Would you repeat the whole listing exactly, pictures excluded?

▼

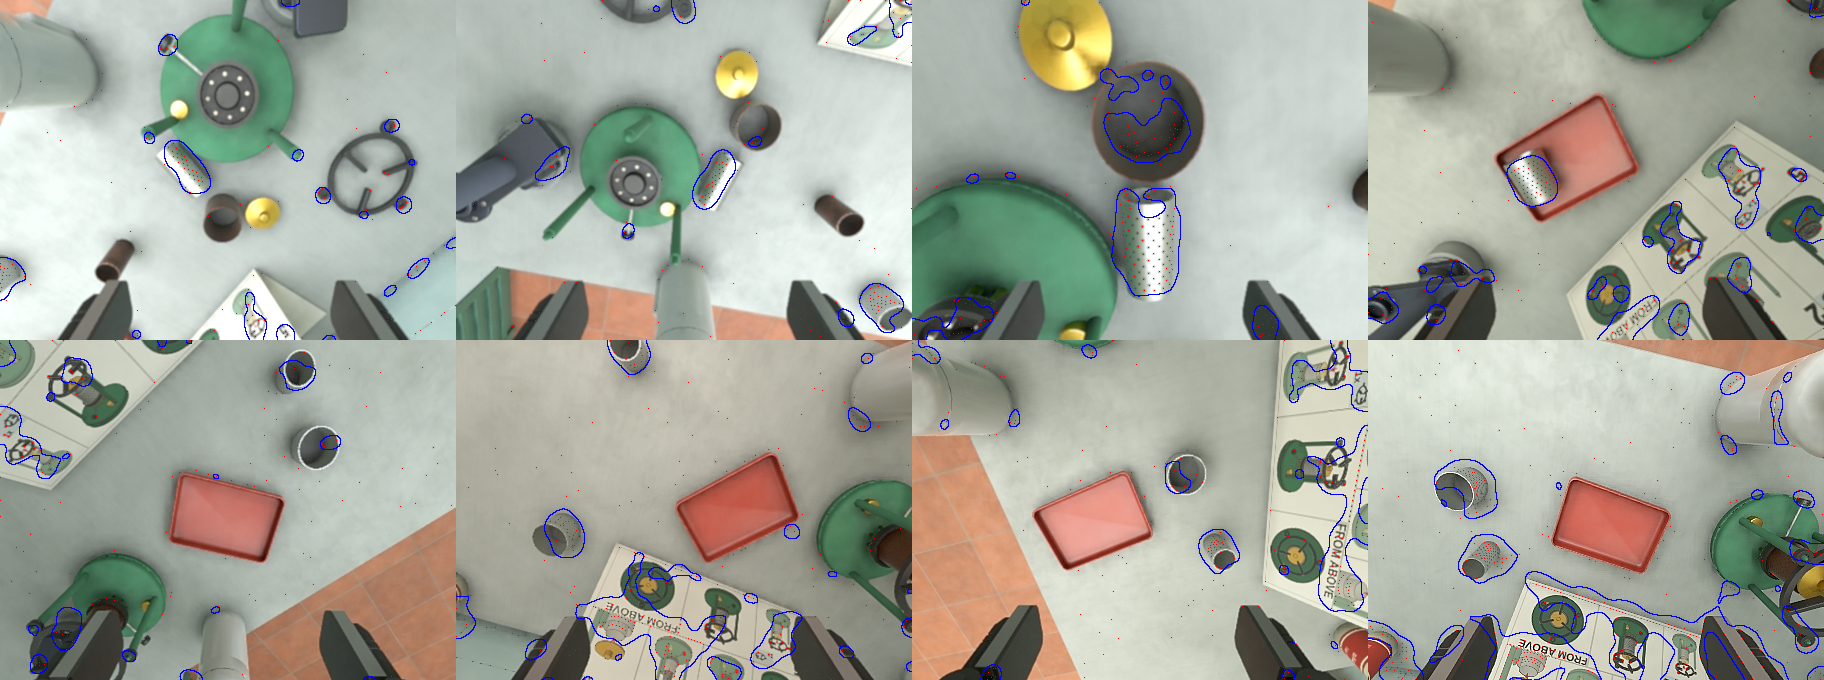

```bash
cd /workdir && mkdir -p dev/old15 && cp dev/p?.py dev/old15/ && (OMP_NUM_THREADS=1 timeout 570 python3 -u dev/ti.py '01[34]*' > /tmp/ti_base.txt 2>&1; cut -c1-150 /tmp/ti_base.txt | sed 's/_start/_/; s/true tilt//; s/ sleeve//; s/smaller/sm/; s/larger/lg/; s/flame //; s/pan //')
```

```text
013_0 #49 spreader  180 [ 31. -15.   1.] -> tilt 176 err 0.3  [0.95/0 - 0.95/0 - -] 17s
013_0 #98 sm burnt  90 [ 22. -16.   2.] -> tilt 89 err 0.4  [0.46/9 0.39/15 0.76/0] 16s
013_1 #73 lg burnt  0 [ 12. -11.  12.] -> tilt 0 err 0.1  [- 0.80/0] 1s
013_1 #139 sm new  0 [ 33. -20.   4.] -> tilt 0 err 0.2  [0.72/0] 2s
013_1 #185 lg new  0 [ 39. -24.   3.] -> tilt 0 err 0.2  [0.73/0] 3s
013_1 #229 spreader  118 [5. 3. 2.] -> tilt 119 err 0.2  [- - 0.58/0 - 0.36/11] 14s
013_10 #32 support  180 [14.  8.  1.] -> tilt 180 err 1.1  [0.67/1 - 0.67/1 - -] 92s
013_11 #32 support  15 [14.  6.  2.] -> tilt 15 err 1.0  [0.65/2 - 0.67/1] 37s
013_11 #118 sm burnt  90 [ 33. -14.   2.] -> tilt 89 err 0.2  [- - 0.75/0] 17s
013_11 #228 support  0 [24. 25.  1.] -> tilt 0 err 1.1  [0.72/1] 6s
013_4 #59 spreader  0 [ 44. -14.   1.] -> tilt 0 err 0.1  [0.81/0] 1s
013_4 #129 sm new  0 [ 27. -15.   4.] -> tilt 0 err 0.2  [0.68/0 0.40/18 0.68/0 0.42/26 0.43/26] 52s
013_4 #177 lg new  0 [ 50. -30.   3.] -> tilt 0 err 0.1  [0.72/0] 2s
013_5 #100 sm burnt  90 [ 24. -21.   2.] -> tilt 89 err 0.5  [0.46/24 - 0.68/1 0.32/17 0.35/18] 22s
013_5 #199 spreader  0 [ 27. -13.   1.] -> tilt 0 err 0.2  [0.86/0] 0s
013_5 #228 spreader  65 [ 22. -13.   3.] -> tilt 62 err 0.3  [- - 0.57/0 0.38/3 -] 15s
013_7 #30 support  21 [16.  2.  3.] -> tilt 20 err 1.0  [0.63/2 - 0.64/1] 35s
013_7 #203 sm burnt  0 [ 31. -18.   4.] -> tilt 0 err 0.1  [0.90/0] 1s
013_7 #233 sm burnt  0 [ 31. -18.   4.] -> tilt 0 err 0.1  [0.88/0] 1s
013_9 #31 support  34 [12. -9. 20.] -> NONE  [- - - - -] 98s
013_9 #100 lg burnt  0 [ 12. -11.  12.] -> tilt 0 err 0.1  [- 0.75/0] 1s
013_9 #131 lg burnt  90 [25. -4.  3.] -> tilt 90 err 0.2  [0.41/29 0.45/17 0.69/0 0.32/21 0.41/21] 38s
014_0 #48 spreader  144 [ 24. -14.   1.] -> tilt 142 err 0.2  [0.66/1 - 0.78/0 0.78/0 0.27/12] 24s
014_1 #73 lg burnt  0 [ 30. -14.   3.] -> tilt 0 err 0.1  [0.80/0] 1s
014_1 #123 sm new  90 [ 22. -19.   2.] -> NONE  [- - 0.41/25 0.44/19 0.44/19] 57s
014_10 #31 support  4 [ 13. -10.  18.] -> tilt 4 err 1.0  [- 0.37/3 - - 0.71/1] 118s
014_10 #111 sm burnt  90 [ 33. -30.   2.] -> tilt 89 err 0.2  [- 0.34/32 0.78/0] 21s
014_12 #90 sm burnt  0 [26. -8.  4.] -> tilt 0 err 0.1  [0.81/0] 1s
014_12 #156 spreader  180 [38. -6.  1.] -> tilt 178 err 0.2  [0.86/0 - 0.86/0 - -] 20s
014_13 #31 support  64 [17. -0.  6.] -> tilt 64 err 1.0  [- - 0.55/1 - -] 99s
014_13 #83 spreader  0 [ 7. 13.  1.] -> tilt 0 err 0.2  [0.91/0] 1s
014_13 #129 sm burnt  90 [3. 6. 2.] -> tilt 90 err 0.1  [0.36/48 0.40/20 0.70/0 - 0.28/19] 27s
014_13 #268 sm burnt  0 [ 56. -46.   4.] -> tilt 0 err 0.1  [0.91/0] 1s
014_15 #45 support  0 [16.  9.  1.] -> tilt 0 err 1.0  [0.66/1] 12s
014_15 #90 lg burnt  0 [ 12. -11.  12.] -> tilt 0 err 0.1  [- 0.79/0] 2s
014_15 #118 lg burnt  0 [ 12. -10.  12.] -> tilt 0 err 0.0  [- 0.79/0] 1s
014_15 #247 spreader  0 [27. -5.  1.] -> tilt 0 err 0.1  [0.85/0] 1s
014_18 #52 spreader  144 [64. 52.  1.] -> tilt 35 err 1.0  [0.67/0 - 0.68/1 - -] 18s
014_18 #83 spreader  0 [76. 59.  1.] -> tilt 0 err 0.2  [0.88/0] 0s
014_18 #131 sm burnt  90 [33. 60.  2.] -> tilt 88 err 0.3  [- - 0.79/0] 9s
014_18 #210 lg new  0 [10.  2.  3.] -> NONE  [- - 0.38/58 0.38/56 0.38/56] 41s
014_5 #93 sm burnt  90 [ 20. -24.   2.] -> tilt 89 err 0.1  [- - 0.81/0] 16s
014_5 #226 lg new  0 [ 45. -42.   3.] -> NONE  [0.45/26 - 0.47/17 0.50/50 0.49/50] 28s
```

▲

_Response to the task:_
```bash
cd /workdir && mkdir -p dev/old15 && cp dev/p?.py dev/old15/ && (OMP_NUM_THREADS=1 timeout 570 python3 -u dev/ti.py '01[34]*' > /tmp/ti_base.txt 2>&1; cut -c1-150 /tmp/ti_base.txt | sed 's/_start/_/; s/true tilt//; s/ sleeve//; s/smaller/sm/; s/larger/lg/; s/flame //; s/pan //')
```

```text
013_0 #49 spreader  180 [ 31. -15.   1.] -> tilt 176 err 0.3  [0.95/0 - 0.95/0 - -] 17s
013_0 #98 sm burnt  90 [ 22. -16.   2.] -> tilt 89 err 0.4  [0.46/9 0.39/15 0.76/0] 16s
013_1 #73 lg burnt  0 [ 12. -11.  12.] -> tilt 0 err 0.1  [- 0.80/0] 1s
013_1 #139 sm new  0 [ 33. -20.   4.] -> tilt 0 err 0.2  [0.72/0] 2s
013_1 #185 lg new  0 [ 39. -24.   3.] -> tilt 0 err 0.2  [0.73/0] 3s
013_1 #229 spreader  118 [5. 3. 2.] -> tilt 119 err 0.2  [- - 0.58/0 - 0.36/11] 14s
013_10 #32 support  180 [14.  8.  1.] -> tilt 180 err 1.1  [0.67/1 - 0.67/1 - -] 92s
013_11 #32 support  15 [14.  6.  2.] -> tilt 15 err 1.0  [0.65/2 - 0.67/1] 37s
013_11 #118 sm burnt  90 [ 33. -14.   2.] -> tilt 89 err 0.2  [- - 0.75/0] 17s
013_11 #228 support  0 [24. 25.  1.] -> tilt 0 err 1.1  [0.72/1] 6s
013_4 #59 spreader  0 [ 44. -14.   1.] -> tilt 0 err 0.1  [0.81/0] 1s
013_4 #129 sm new  0 [ 27. -15.   4.] -> tilt 0 err 0.2  [0.68/0 0.40/18 0.68/0 0.42/26 0.43/26] 52s
013_4 #177 lg new  0 [ 50. -30.   3.] -> tilt 0 err 0.1  [0.72/0] 2s
013_5 #100 sm burnt  90 [ 24. -21.   2.] -> tilt 89 err 0.5  [0.46/24 - 0.68/1 0.32/17 0.35/18] 22s
013_5 #199 spreader  0 [ 27. -13.   1.] -> tilt 0 err 0.2  [0.86/0] 0s
013_5 #228 spreader  65 [ 22. -13.   3.] -> tilt 62 err 0.3  [- - 0.57/0 0.38/3 -] 15s
013_7 #30 support  21 [16.  2.  3.] -> tilt 20 err 1.0  [0.63/2 - 0.64/1] 35s
013_7 #203 sm burnt  0 [ 31. -18.   4.] -> tilt 0 err 0.1  [0.90/0] 1s
013_7 #233 sm burnt  0 [ 31. -18.   4.] -> tilt 0 err 0.1  [0.88/0] 1s
013_9 #31 support  34 [12. -9. 20.] -> NONE  [- - - - -] 98s
013_9 #100 lg burnt  0 [ 12. -11.  12.] -> tilt 0 err 0.1  [- 0.75/0] 1s
013_9 #131 lg burnt  90 [25. -4.  3.] -> tilt 90 err 0.2  [0.41/29 0.45/17 0.69/0 0.32/21 0.41/21] 38s
014_0 #48 spreader  144 [ 24. -14.   1.] -> tilt 142 err 0.2  [0.66/1 - 0.78/0 0.78/0 0.27/12] 24s
014_1 #73 lg burnt  0 [ 30. -14.   3.] -> tilt 0 err 0.1  [0.80/0] 1s
014_1 #123 sm new  90 [ 22. -19.   2.] -> NONE  [- - 0.41/25 0.44/19 0.44/19] 57s
014_10 #31 support  4 [ 13. -10.  18.] -> tilt 4 err 1.0  [- 0.37/3 - - 0.71/1] 118s
014_10 #111 sm burnt  90 [ 33. -30.   2.] -> tilt 89 err 0.2  [- 0.34/32 0.78/0] 21s
014_12 #90 sm burnt  0 [26. -8.  4.] -> tilt 0 err 0.1  [0.81/0] 1s
014_12 #156 spreader  180 [38. -6.  1.] -> tilt 178 err 0.2  [0.86/0 - 0.86/0 - -] 20s
014_13 #31 support  64 [17. -0.  6.] -> tilt 64 err 1.0  [- - 0.55/1 - -] 99s
014_13 #83 spreader  0 [ 7. 13.  1.] -> tilt 0 err 0.2  [0.91/0] 1s
014_13 #129 sm burnt  90 [3. 6. 2.] -> tilt 90 err 0.1  [0.36/48 0.40/20 0.70/0 - 0.28/19] 27s
014_13 #268 sm burnt  0 [ 56. -46.   4.] -> tilt 0 err 0.1  [0.91/0] 1s
014_15 #45 support  0 [16.  9.  1.] -> tilt 0 err 1.0  [0.66/1] 12s
014_15 #90 lg burnt  0 [ 12. -11.  12.] -> tilt 0 err 0.1  [- 0.79/0] 2s
014_15 #118 lg burnt  0 [ 12. -10.  12.] -> tilt 0 err 0.0  [- 0.79/0] 1s
014_15 #247 spreader  0 [27. -5.  1.] -> tilt 0 err 0.1  [0.85/0] 1s
014_18 #52 spreader  144 [64. 52.  1.] -> tilt 35 err 1.0  [0.67/0 - 0.68/1 - -] 18s
014_18 #83 spreader  0 [76. 59.  1.] -> tilt 0 err 0.2  [0.88/0] 0s
014_18 #131 sm burnt  90 [33. 60.  2.] -> tilt 88 err 0.3  [- - 0.79/0] 9s
014_18 #210 lg new  0 [10.  2.  3.] -> NONE  [- - 0.38/58 0.38/56 0.38/56] 41s
014_5 #93 sm burnt  90 [ 20. -24.   2.] -> tilt 89 err 0.1  [- - 0.81/0] 16s
014_5 #226 lg new  0 [ 45. -42.   3.] -> NONE  [0.45/26 - 0.47/17 0.50/50 0.49/50] 28s
```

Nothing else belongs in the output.